Form 4684, titled "Casualties and Thefts," is an IRS form used to report deductible losses from sudden events like natural disasters or criminal acts. It helps you calculate losses from events such as hurricanes, fires, or thefts, reducing your taxable income after subtracting insurance reimbursements.
This form distinguishes between personal-use and business property losses, applying different rules and thresholds depending on the type of property affected.
Key Characteristics
Form 4684 has specific features that govern how casualty and theft losses are reported and deducted:
- Sudden and Uncontrollable Events: Losses must result from unexpected incidents like floods or burglaries, not gradual damage.
- Property Types: Separate rules apply for personal-use property versus income-producing or business property.
- Insurance Reimbursements: Deductible losses are calculated after subtracting any insurance or other recoveries.
- Thresholds and Limits: Personal losses generally face a $100 per-event reduction and a 10% of adjusted gross income (AGI) limit, except for federally declared disasters.
- Documentation Required: You must provide proof of loss, including property value, damage, and event verification.
- Valuation Basis: Losses are based on the lesser of the property's adjusted basis or the fair market value decrease.
How It Works
To use Form 4684, first determine your actual loss by comparing your property's adjusted basis and its fair market value decrease. Then subtract any insurance reimbursements you have received or expect to receive.
For personal-use property, you must apply the $100 reduction per casualty event and ensure the total loss exceeds 10% of your AGI before deducting it on your tax return. Business and income-producing properties do not have these restrictions, allowing full deductions after reimbursements.
Losses are reported on different parts of Form 4684 depending on property type, and the final deductible amount transfers to Schedule A of Form 1040. Timing is also critical: you claim losses in the year you discovered the casualty or theft, with some flexibility for disaster-related events.
Examples and Use Cases
Form 4684 applies in various real-world scenarios involving both personal and business assets:
- Homeowners: If your personal residence suffers damage from a federally declared disaster, you can deduct qualifying losses exceeding thresholds.
- Rental Properties: Losses on income-producing properties like rental homes can be fully deducted without the 10% AGI limit.
- Corporate Losses: Companies such as Delta may report casualty losses from events like natural disasters affecting their assets.
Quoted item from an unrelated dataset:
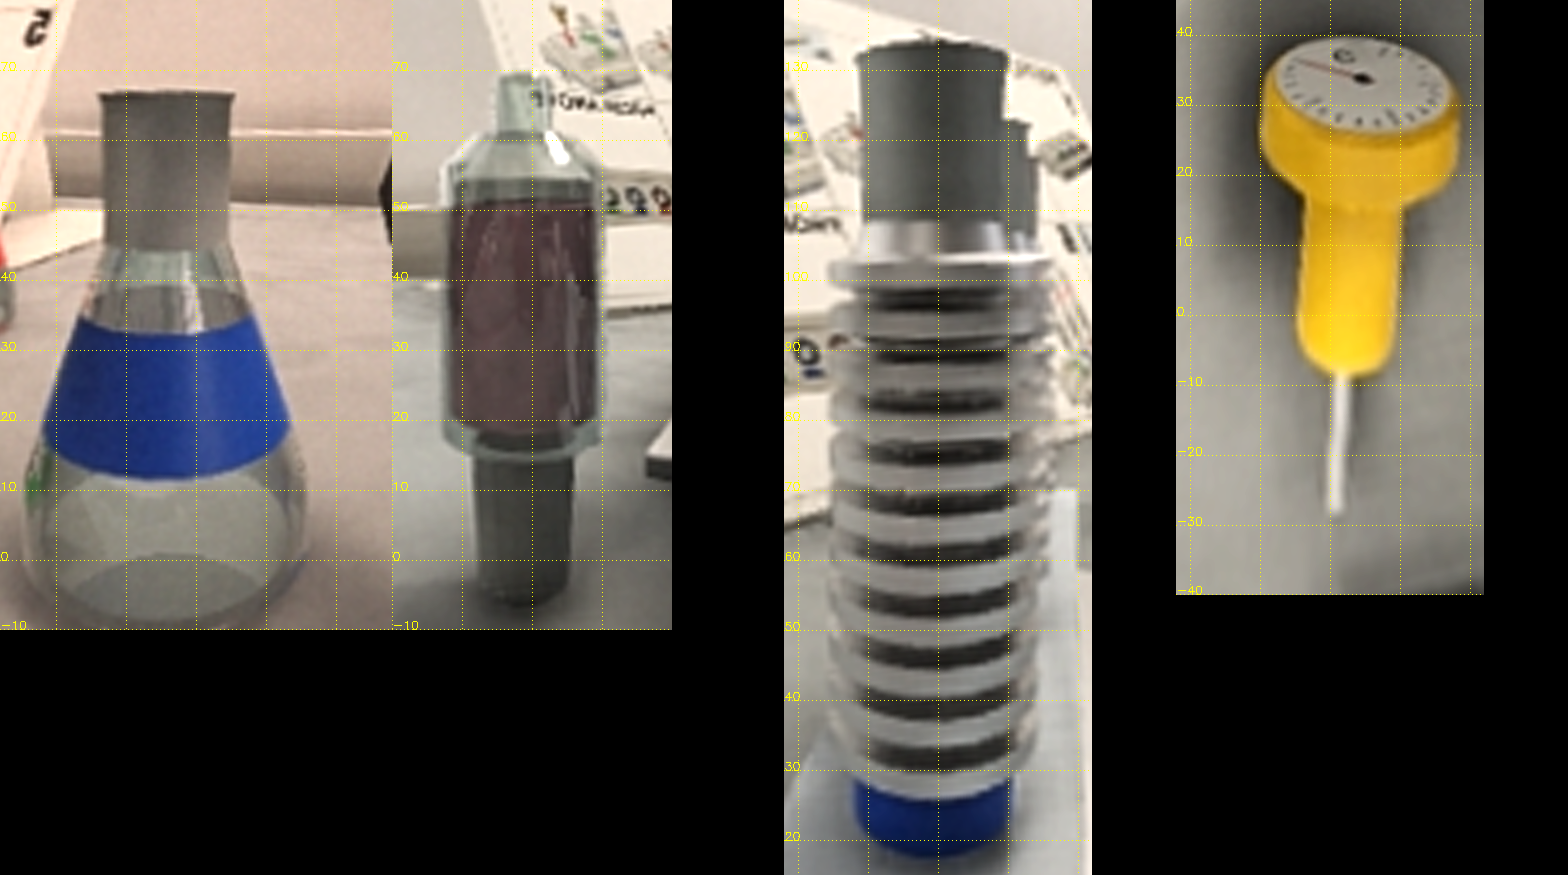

- Identity Theft: While theft losses are reported on Form 4684, separate considerations apply for identity theft which may require additional IRS forms and protections.
Important Considerations
Before filing Form 4684, ensure you have thorough documentation including proof of loss, insurance claims, and valuation records. Keep in mind the difference between personal and business property rules, especially the AGI threshold and disaster declarations.
Consult IRS guidelines or tax professionals if you have complex situations such as multiple casualty events or Ponzi scheme losses. For optimizing your overall tax and investment strategy, consider balancing casualty loss claims with your portfolio choices, including options like large-cap stocks or low-cost index funds.
Final Words
Form 4684 lets you claim deductions for casualty and theft losses, but eligibility and limits vary between personal and business property. Review your losses carefully and consult a tax professional to ensure you maximize your deductions while meeting IRS requirements.
Frequently Asked Questions
Form 4684 is used to report and calculate deductible losses from casualties and thefts, such as damage from natural disasters or losses due to criminal acts. It helps taxpayers reduce their taxable income by accounting for losses after insurance reimbursements and IRS limits.
Individuals, businesses, and estates can use Form 4684 to report losses on personal-use property or business/income-producing property resulting from sudden events like hurricanes, fires, or thefts.
No, for personal-use property, only losses from federally declared disasters qualify for deductions between 2018 and 2025. Non-disaster personal losses generally aren't deductible unless offsetting casualty gains, while business property losses face fewer restrictions.
You calculate the loss by determining the lesser of your property's adjusted basis or the decrease in fair market value, subtract any insurance reimbursements, then apply the $100 per event reduction and 10% of your adjusted gross income (AGI) threshold for personal-use property.
Yes, theft losses due to criminal acts like burglary can be claimed on Form 4684. However, for personal-use property, the loss must meet the federally declared disaster criteria to be deductible during 2018-2025, while business losses have fewer limitations.
You should file Form 4684 in the tax year when the casualty occurred or the theft was discovered. For qualified disaster losses, you may elect to claim the loss on the prior year's tax return.
Qualified disaster losses can increase the per-event reduction from $100 to $500 and waive the 10% AGI threshold, allowing for a larger deductible amount compared to standard personal-use property losses.